Swede honoured for showing what it is to be Australian

Australia granted it's first "honorary citizenship" today to a Swedish man who saved the lives of 100 000 Jews during the Holocaust.

Raoul Wallenberg was a Swedish diplomat working in Nazi-occupied Hungary during World War II. He provided false Swedish identity documents and shelter for Hungarian Jews who we're targets for the Nazis for concentration camps. He was granted posthumous citizenship, as his action during the second world war, where he literally pulled Jews off trains bound for camps such as Auschwitz and produced fake Swedish documents to ward off SS guards, are said to be the kind of traits that our nation is built on.

"We're not just honouring the late Raoul Wallenberg as a man who was brave and who faced down incredible evil, I think we're also saying something about who we are as a nation... that the qualities of courage, compassion and basic human decency are the very qualities by which we define our own national character at its best," Peter Wertheim from the Executive Council of the Australian Jewry said.

If we all share traits possessed by Wallenberg, it is us who should feel privileged to share a nationality with him.

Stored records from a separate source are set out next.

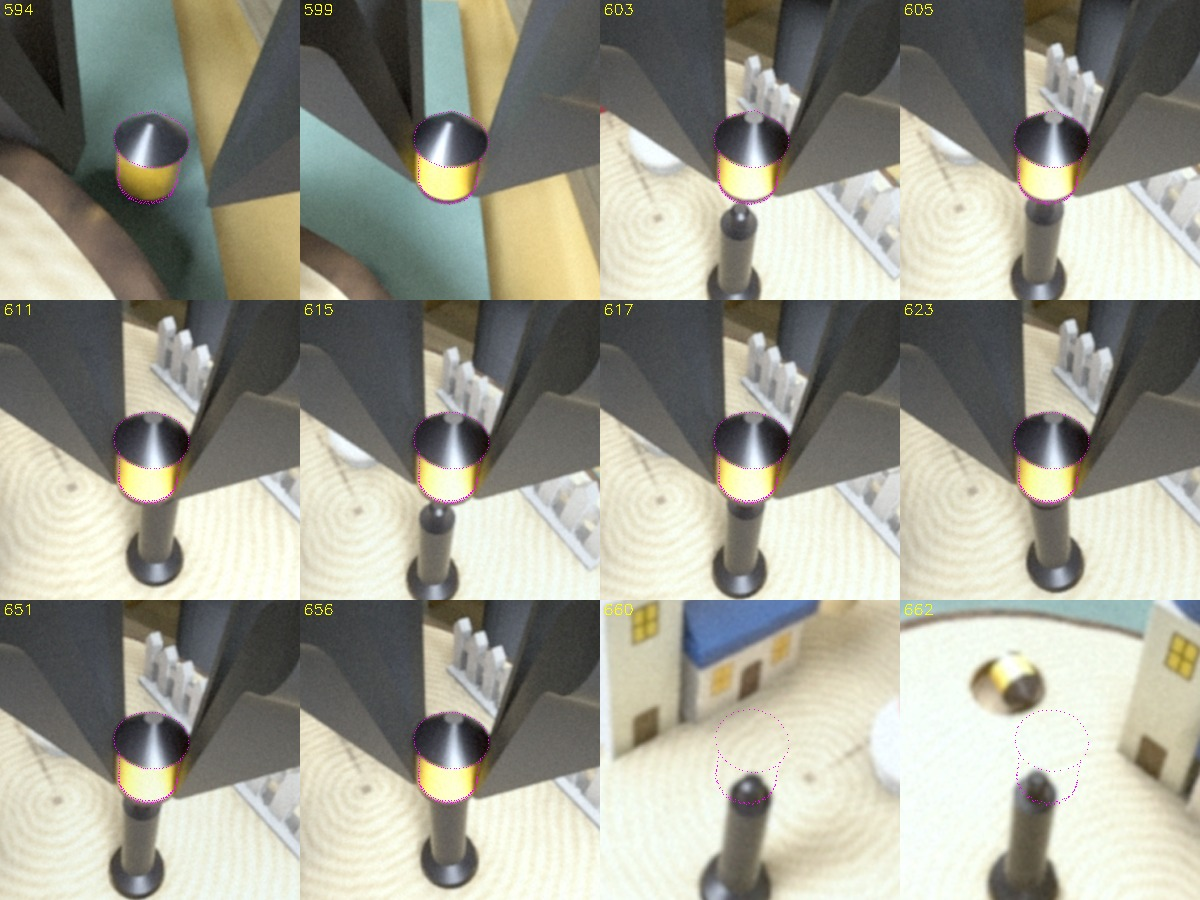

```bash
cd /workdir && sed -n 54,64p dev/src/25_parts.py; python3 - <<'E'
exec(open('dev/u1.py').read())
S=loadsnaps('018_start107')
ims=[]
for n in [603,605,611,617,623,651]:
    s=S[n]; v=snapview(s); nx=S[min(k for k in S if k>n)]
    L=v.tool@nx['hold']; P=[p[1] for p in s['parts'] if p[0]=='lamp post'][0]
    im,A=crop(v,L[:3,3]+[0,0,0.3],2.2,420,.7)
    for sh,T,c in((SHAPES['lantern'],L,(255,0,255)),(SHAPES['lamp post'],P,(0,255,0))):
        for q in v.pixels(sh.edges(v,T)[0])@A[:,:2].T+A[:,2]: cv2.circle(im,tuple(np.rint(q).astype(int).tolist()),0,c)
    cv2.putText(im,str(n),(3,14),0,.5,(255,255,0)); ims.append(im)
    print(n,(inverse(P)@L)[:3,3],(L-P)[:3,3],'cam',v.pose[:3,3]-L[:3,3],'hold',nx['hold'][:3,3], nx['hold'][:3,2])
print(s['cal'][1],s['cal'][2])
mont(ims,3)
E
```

Professor Frank Vajda is a Melbourne neurologist who owes his life to Mr Wallenberg.

Professor Vajda and his mother were lined up with about 30 others to be shot by the Nazi-aligned Arrow Cross fascists for taking off their star of David that identified them as Jews.

He was nine years old at the time

"They all laughed at us..." Vadja recounts, "we were marched about 600 yards down the street to a military barracks, lined up in front of a machine gun in front of a wall.

"Suddenly civilians arrived and we were told it was Wallenberg.

"Then the atmosphere changed and we were taken back to a protected house. Everyone looked at us as though we had come back from the grave. It was really unbelievable."

Australia is following the US, Canada, Israel and Hungary in conferring honorary citizenship on Mr Wallenberg.

Circumstances surrounding Wallenberg's death remain a mystery. He disappeared in 1945 when the Soviet Union invaded Hungary, and is believed to have died in prison.